Was transmissibility looked at in the initial studies of these vaccines?

Zane: The purpose of the initial studies was to prove that the vaccine worked and was safe. Worked and safe is really important. The vaccines do work at preventing disease and are definitely safe. The studies that were concurrent were looking at the level of virus and patients who have been vaccinated. In the early Moderna trial after the first dose of vaccine they did swab people's noses and compared to people who hadn't received the vaccine, there was far less virus compared to the placebo.

These initial studies were certainly started, they just aren't complete yet because they're just complicated.

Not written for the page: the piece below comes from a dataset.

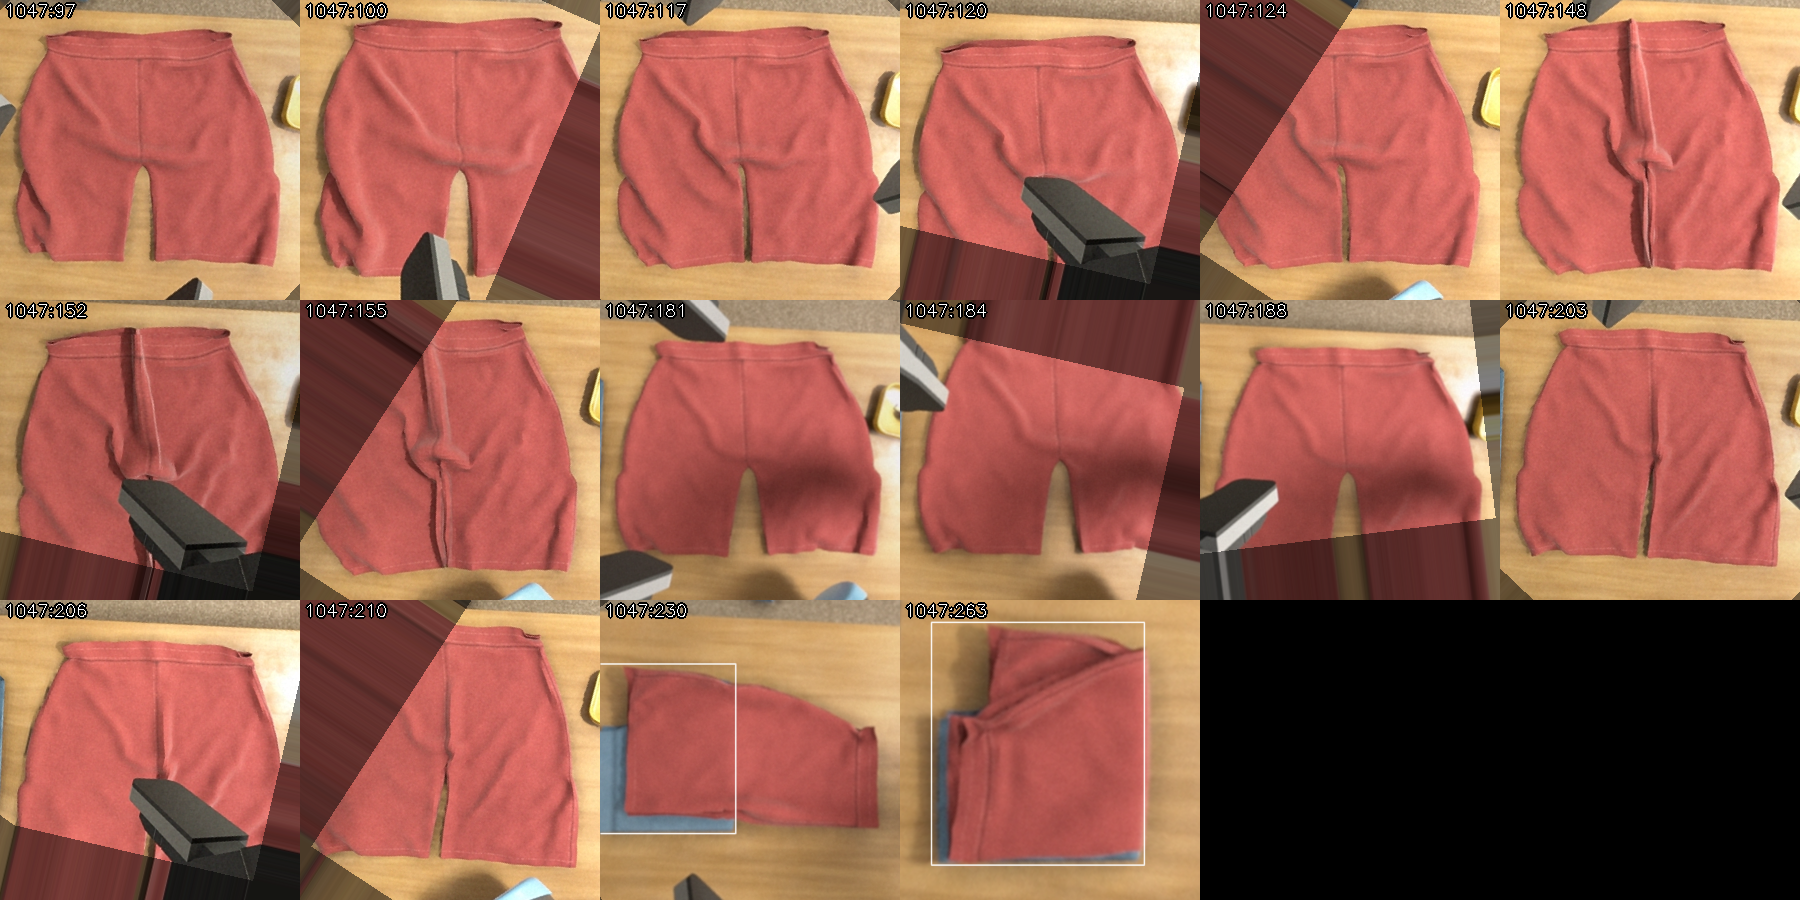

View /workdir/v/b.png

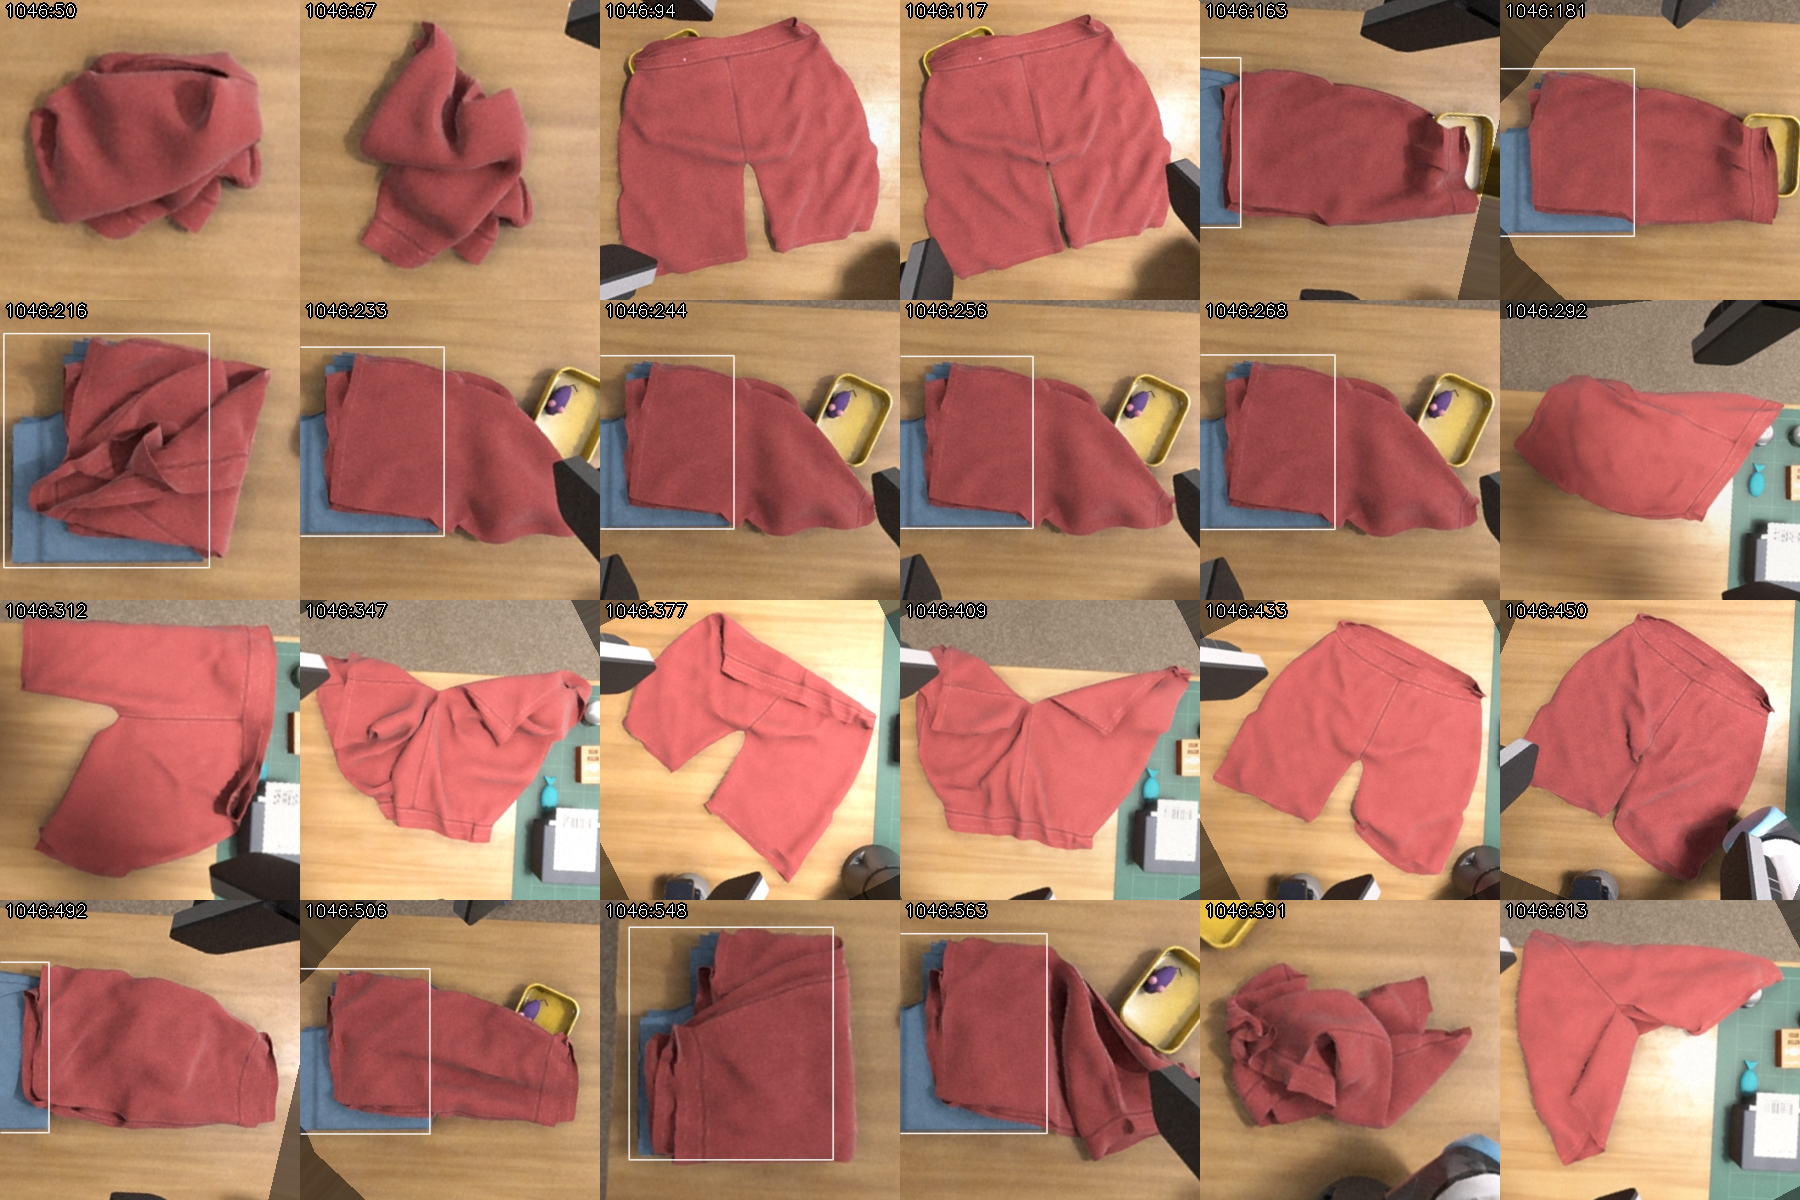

We have to wait until we have a certain population that's fully vaccinated, measure the transmission rate or the rate of disease in their close contacts, and then we can say that it decreases transmissibility. So until you're vaccinated, and you're the only one in your family and then we can say, in three months or six months that no one in your family has caught COVID from you or from anyone else then we can say that it's correlated.

You mentioned a study in Israel, are there any caveats or concerns with it at this point?


Zane: The concerns are that the data is preliminary. Half of the population of Israel has received at least one dose of the vaccine and the severity of the disease has decreased very significantly, hospitalizations have decreased significantly, and it appears as though, in early analysis, the transmission of disease has decreased as well.

It's still early. Israel is a small population and there are lots of other confounders, for instance, wearing masks, social distancing, washing hands significantly decreased transmissibility. So, we have to decide whether that's what's causing the decrease in transmissibility or it's the vaccine. We really do have to do more study. Again, very preliminary, but very exciting and promising.

When do you think we’ll have a better understanding of the impact vaccines have on transmissibility?

Zane: I think the CDC will have guidelines that will come out soon that will specifically describe behaviors of people who've been fully vaccinated and what they can and can't do differently from what's out there now. I'm hopeful that within six months or a year, even though that sounds like a long time, we'll know a lot more about the transmissibility issue of the vaccine.